Grèce: pas de limitation des retraits bancaires pour les touristes étrangers

Les touristes séjournant en Grèce, et toute personne possédant une carte de crédit émise dans un pays étranger, ne seront pas concernés par les mesures de limitation des retraits bancaires aux distributeurs automatiques décidées par le gouvernement grec, a indiqué ce dernier dans la nuit de dimanche à lundi.

"Tous ceux visitant ou sur le point de visiter la Grèce" sont informés que les mesures de contrôle des capitaux annoncées quelques heures plus tôt "ne s'appliquent pas à ceux qui souhaitent faire des transactions et des retraits avec une carte de crédit émise dans leur pays d'origine", assure un communiqué du gouvernement destiné à rassurer, au plus fort de la saison, les touristes visitant la Grèce qui constituent un moteur vital de l'économie du pays.

En début de soirée dimanche, le Premier ministre Alexis Tsipras a annoncé la fermeture provisoire des banques et l'instauration d'un contrôle des capitaux mais des précisions officielles restaient attendues sur la durée de cette fermeture et l'imposition d'une limite journalière aux retraits bancaires via les distributeurs automatiques des établissements.

Les médias grecs tablaient sur une limite quotidienne de retrait à 60 euros par personne, une fermeture des distributeurs lundi avant une reprise mardi des transactions, tandis que les portes des établissements bancaires devraient rester closes jusqu'à la semaine suivant le référendum prévu le 5 juillet.

Plusieurs pays européens, au premier rang desquels l'Allemagne et la Grande-Bretagne, ont conseillé dimanche à leurs ressortissants en partance pour la Grèce d'emporter suffisamment d'argent liquide pour faire face à des imprévus.
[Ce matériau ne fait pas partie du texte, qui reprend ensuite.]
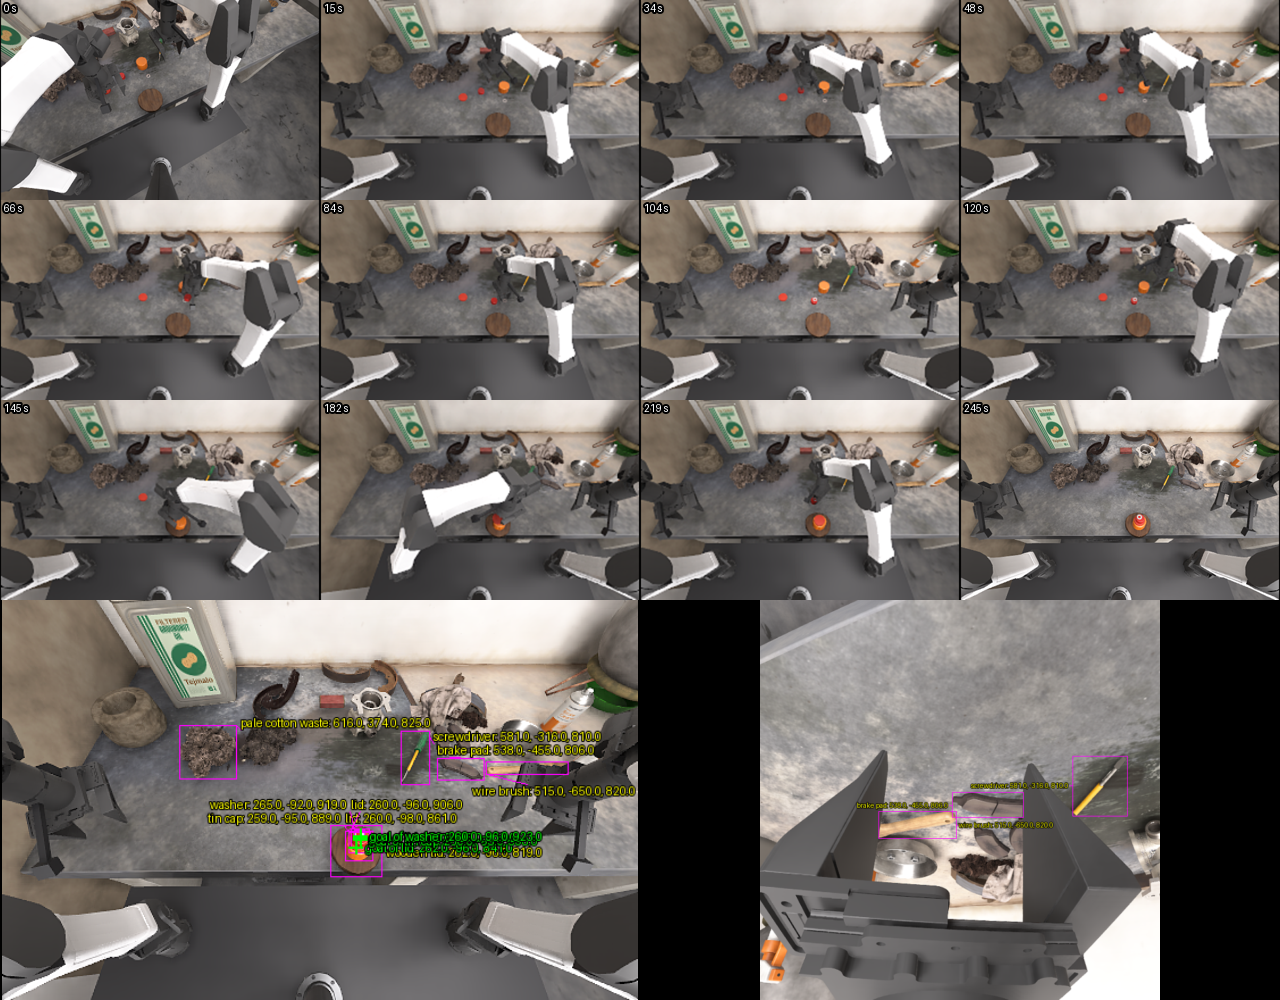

De nombreux distributeurs étaient à sec dimanche en Grèce après que les Grecs ont fait la queue devant les machines pour y retirer de l'argent.

Les mesures radicales de contrôle des capitaux ont été décidées afin de protéger le système bancaire du risque d'une panique générale face à la perspective d'un possible défaut de paiement de la Grèce et l'incertitude née de l'organisation d'un référendum sur les négociations avec les créanciers du pays.